Dan Steffan @ 224: [a heavy dose of snark]

Know what? Personalities aren't all about ego and success. People are way more complicated than that. Sometimes people screw up not because their egos are inflated but because they're sincerely having trouble processing information in one realm, even if they're perfectly functional in other realms. As evidenced upstream, Patrick has managed to be more charitable than your comments, even under these taxing circumstances; surely then you or others might also find it worthwhile to try to think charitably of those involved?

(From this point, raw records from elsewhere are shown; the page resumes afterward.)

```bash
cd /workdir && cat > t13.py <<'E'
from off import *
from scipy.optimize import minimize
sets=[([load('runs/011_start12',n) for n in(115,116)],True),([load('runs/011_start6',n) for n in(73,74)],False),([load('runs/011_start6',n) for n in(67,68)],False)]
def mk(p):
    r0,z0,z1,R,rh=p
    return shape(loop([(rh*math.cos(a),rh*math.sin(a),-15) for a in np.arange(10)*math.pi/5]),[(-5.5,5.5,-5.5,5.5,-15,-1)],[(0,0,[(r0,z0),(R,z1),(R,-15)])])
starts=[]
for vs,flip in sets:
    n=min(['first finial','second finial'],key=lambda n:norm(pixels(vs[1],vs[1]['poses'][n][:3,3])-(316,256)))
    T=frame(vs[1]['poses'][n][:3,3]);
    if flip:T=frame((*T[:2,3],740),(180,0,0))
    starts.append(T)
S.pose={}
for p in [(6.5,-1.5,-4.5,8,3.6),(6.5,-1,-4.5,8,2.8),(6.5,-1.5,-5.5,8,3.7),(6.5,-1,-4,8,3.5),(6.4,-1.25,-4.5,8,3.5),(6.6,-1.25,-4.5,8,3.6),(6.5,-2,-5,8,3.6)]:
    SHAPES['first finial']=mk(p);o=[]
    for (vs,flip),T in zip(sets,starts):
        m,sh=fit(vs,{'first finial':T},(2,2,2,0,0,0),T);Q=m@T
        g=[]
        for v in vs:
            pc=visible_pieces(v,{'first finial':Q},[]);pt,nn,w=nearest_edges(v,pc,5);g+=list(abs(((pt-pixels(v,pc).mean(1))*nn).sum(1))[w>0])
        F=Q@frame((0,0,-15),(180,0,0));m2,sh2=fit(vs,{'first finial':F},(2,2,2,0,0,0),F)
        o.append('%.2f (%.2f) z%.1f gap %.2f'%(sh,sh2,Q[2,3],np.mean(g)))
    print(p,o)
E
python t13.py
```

And, not that it bears directly on this point, I also want to highlight a second spectacularly wise and cogent observation from abi on this thread:

Sometimes people use apologies for one thing as proxies for apologies for others that they cannot articulate. Sometimes you have to go to peace with the apology you have.

#226 ::: Teresa Nielsen Hayden ::: (view all by) ::: February 08, 2014, 10:54 PM:

Intentions can be so difficult to determine at a distance.

We're pleased and grateful that this thread has stayed as civil as it has. Thank you all.

Moderation:

This kerfluffle is no longer a current event, as the internet reckons such things. From this point forward, anyone who turns up wanting to re-start the argument will be judged by a stricter standard than has hitherto been used.

That goes double if they've duplicated any argument already made in the thread.

Thanks again, and good night.

#227 ::: Barry ::: (view all by) ::: February 09, 2014, 08:25 AM:

"Rest of the world doesn't know how TOR organises it's editors. Do not assume that people outside of your organisation chart understand your organisation chart. (Or even those inside your organisation chart.)"

There's an implicit assumption here that people *within* the organization have access to or understanding of the organization chart :)

#228 ::: Dave Howell ::: (view all by) ::: February 19, 2014, 04:52 PM:

{sigh} I'm always late to these sorts of things. But I do think I can contribute some comments that are not a waste of space or time. Disclaimer: I feel reasonably comfortable saying that Patrick is a friend of mine. I am even more comfortable saying that Phil is a friend of mine.

As the case of Adria Richards should have made perfectly clear, it's a *terrible* idea to rabble-rouse on the Internet, even gently. I won't say that it should *never* be done, but outside of somebody's life being in immediate danger, I can't imagine what would justify it. It's lighting a fuse on an unknown amount of explosives, where "unknown" could be anywhere from 0.5 grams to a megagram, and even where the detonation(s) will occur (and who it might end up maiming) is unknown. It's phenomenally irresponsible. Even if everything Phil had said were actually true, asking n's of thousands of non-involved individuals to *harass* Patrick is completely out of line.

(I confess to being more than a little worried that nobody else made this point . . . am I entirely wrong? But I find the reasoning quite sound . . . )

Item two is that the follow-up response was from Carol, the Studio Foglio business manager. Carol is a *very* sensible and thoughtful person, and knowing that she's gotten her hands on the issue makes me fairly sure that its all being handled in an adequately calm and mature manner. Whew.

#229 ::: abi ::: (view all by) ::: February 19, 2014, 05:20 PM:

Dave @228:
(I confess to being more than a little worried that nobody else made this point . . . am I entirely wrong? But I find the reasoning quite sound . . . )

The point is implicit in much of the conversation in the thread. However, making it explicit would have been very close to making it an accusation, which could have been (or been seen as) another step along the road to a mutual blog war. And I know from past experience that that is a very short road indeed.

My contributions to this thread were all aimed at preventing said blog war, and I would have discouraged anyone who went in that particular direction while this was still an active issue. I am grateful for the tact of the commentariat in taking their tone from Patrick on this matter.

(Shorter, less stuffy me: I agree, but the best way to act on that agreement was not to say so. Kind of a neat paradox, in the abstract.)